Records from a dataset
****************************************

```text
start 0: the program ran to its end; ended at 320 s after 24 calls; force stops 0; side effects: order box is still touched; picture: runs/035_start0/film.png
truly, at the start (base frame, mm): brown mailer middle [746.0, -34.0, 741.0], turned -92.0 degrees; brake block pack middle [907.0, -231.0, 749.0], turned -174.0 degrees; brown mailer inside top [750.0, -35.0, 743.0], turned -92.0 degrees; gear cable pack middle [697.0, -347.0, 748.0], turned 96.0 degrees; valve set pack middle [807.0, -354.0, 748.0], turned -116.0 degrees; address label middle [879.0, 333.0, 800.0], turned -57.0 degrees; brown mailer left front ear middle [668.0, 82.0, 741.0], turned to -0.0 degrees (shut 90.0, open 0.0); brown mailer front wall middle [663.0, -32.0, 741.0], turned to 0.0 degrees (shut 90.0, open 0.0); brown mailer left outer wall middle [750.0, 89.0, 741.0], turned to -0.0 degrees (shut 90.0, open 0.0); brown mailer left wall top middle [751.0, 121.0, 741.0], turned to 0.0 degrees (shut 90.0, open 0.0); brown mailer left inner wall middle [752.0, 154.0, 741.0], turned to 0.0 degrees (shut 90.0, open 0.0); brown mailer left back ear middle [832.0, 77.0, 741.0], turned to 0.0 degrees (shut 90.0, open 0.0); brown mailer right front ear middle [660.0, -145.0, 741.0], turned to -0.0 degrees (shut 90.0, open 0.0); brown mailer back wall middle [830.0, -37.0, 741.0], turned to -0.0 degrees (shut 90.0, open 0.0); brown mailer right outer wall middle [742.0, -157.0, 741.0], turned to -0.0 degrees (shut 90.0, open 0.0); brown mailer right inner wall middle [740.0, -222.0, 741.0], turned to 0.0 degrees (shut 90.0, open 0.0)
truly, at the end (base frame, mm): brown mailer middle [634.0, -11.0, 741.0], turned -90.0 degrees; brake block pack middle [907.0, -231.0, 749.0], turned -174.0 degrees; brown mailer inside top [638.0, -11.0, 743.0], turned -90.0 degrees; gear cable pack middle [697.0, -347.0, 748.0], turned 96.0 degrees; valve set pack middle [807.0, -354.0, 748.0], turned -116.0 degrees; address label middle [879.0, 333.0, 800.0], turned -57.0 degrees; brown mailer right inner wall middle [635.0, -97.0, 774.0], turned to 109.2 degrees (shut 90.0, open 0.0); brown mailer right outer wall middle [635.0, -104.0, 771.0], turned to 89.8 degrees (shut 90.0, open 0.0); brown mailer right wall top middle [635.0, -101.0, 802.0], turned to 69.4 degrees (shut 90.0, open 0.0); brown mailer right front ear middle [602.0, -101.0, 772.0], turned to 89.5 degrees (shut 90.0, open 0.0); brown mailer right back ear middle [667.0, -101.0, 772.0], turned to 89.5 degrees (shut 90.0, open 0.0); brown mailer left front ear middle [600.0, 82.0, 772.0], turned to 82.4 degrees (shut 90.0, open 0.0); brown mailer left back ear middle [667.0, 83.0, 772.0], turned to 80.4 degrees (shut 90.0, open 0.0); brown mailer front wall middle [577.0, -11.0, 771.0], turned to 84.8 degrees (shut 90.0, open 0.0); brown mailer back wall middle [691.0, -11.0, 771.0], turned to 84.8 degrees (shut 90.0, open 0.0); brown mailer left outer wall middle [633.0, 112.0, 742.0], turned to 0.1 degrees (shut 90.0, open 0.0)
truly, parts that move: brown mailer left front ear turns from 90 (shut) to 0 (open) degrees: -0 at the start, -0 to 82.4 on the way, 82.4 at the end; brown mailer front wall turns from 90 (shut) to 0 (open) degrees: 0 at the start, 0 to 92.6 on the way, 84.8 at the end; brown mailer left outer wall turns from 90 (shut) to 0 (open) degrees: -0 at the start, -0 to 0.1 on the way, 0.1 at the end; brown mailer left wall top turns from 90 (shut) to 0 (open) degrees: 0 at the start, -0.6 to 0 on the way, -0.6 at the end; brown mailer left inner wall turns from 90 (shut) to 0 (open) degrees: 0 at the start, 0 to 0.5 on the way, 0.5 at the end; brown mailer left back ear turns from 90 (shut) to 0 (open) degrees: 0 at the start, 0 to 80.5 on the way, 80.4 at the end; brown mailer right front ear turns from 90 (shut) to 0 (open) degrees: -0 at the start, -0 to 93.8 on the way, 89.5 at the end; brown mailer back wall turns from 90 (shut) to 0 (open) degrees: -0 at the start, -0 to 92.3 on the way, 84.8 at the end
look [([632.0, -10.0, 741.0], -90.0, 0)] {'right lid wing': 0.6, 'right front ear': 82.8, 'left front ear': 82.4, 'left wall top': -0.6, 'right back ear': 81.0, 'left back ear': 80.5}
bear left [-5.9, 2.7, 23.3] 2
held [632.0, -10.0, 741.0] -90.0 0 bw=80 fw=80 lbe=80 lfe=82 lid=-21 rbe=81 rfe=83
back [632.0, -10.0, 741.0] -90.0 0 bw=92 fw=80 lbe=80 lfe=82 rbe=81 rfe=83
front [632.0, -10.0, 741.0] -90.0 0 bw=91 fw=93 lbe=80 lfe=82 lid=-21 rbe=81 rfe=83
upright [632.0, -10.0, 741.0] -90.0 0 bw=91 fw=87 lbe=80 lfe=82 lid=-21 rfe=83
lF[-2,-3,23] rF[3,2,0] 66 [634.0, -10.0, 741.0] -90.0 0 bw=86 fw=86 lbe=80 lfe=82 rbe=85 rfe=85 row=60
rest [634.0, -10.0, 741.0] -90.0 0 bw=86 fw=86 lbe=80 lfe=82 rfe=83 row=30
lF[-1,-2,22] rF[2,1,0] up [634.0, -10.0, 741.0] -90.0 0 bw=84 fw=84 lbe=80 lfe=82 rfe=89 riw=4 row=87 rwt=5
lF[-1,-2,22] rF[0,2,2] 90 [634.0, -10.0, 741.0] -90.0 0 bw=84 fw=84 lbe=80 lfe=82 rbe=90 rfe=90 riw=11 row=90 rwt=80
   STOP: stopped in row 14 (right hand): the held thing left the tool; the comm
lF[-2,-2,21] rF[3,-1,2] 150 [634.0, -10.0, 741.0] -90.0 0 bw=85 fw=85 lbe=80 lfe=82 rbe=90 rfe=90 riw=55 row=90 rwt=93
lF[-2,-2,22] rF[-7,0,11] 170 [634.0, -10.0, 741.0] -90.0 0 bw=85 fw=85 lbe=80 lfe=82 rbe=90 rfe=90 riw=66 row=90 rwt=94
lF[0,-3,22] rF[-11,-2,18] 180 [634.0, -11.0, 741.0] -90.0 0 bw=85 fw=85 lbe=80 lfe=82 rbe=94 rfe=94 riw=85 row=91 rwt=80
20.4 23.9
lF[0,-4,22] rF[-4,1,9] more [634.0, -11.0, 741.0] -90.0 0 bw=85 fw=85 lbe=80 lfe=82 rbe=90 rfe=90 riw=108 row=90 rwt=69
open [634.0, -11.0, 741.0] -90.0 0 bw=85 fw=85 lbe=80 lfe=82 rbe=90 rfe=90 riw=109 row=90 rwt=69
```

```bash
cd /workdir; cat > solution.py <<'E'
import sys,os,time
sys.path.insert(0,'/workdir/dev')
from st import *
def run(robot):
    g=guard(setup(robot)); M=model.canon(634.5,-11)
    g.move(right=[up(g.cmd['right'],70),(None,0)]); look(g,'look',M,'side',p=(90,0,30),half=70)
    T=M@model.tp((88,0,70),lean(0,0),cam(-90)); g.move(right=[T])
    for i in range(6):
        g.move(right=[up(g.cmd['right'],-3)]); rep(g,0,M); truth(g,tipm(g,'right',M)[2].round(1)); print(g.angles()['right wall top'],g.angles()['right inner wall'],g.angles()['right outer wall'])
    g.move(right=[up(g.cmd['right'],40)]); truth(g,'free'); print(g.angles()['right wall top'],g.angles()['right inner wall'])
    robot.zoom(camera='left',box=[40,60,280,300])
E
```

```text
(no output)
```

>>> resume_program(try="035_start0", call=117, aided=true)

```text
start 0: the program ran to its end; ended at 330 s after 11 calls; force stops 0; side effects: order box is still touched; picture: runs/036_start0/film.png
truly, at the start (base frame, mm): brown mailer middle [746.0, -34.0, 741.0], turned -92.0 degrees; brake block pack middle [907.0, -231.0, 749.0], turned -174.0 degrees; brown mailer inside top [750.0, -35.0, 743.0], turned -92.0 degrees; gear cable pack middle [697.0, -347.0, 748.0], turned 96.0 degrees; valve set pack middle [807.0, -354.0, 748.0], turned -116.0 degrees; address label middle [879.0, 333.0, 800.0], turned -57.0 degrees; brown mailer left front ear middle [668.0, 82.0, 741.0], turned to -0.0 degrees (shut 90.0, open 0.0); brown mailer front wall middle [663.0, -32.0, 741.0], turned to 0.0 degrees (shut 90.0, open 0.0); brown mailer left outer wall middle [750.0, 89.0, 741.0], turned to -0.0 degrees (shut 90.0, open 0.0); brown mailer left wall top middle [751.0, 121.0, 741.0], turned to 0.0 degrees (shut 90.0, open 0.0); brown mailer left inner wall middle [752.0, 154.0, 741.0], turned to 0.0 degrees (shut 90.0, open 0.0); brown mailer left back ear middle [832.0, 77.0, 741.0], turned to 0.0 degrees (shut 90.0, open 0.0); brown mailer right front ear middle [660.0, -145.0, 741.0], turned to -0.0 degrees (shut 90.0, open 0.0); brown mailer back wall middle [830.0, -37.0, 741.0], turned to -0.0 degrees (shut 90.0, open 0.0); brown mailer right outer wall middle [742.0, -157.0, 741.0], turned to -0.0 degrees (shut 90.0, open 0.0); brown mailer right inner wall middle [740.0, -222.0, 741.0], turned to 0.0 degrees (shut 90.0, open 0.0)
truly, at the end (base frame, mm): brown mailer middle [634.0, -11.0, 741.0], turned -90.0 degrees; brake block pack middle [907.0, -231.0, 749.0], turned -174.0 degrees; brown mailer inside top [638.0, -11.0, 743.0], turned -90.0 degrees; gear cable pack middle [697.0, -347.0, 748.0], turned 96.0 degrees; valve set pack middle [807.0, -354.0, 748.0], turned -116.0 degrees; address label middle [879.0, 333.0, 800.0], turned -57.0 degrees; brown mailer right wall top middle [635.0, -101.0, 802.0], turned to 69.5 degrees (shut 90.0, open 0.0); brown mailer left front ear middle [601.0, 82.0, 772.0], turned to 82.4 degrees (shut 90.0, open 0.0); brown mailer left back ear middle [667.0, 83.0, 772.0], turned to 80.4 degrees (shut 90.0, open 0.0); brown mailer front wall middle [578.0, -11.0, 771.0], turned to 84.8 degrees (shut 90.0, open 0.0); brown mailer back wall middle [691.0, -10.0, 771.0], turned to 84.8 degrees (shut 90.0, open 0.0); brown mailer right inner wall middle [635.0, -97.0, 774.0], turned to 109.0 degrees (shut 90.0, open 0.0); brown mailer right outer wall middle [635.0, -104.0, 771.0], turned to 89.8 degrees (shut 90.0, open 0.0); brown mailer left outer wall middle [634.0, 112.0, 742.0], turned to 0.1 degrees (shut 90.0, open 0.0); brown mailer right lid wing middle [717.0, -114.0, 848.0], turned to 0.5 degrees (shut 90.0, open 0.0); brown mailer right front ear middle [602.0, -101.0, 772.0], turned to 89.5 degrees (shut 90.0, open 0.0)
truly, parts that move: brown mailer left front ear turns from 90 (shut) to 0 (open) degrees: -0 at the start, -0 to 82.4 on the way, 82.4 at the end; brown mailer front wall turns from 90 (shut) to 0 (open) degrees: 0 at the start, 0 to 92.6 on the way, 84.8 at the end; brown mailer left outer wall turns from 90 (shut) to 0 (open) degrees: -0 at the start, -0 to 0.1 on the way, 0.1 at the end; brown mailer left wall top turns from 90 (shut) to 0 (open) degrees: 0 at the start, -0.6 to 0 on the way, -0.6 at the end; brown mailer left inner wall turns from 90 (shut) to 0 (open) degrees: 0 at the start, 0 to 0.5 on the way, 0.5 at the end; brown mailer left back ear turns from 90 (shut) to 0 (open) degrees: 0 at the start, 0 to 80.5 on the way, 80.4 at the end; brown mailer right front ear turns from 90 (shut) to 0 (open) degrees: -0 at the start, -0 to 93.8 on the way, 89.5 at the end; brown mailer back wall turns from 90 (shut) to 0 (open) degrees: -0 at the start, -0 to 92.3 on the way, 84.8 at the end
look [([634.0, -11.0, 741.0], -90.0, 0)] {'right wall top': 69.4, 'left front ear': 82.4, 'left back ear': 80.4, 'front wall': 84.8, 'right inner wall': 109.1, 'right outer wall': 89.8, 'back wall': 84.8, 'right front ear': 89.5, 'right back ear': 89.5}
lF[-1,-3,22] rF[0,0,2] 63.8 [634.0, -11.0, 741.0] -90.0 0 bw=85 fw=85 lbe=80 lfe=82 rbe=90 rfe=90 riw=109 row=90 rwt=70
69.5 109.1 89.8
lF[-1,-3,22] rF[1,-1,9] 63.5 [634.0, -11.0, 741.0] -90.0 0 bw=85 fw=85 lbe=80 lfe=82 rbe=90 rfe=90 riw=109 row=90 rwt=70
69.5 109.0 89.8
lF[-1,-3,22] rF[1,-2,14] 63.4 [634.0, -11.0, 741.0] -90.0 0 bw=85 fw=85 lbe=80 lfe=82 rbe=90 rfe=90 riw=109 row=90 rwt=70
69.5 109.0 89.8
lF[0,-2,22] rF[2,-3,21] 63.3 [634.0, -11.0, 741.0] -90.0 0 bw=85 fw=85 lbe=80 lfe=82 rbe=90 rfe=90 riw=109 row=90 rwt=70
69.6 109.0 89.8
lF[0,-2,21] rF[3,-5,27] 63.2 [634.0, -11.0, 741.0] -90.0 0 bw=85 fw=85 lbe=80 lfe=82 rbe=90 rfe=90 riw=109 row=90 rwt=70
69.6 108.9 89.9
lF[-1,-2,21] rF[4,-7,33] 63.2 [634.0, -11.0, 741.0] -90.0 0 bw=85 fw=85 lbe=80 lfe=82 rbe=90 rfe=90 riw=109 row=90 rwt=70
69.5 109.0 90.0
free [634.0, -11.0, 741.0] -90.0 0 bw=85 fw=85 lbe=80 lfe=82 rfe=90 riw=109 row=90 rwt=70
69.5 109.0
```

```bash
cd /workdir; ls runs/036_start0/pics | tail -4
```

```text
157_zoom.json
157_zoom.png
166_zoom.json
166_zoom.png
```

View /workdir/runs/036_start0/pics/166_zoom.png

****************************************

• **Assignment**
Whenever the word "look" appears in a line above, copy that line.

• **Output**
look [([632.0, -10.0, 741.0], -90.0, 0)] {'right lid wing': 0.6, 'right front ear': 82.8, 'left front ear': 82.4, 'left wall top': -0.6, 'right back ear': 81.0, 'left back ear': 80.5}
    g.move(right=[up(g.cmd['right'],70),(None,0)]); look(g,'look',M,'side',p=(90,0,30),half=70)
look [([634.0, -11.0, 741.0], -90.0, 0)] {'right wall top': 69.4, 'left front ear': 82.4, 'left back ear': 80.4, 'front wall': 84.8, 'right inner wall': 109.1, 'right outer wall': 89.8, 'back wall': 84.8, 'right front ear': 89.5, 'right back ear': 89.5}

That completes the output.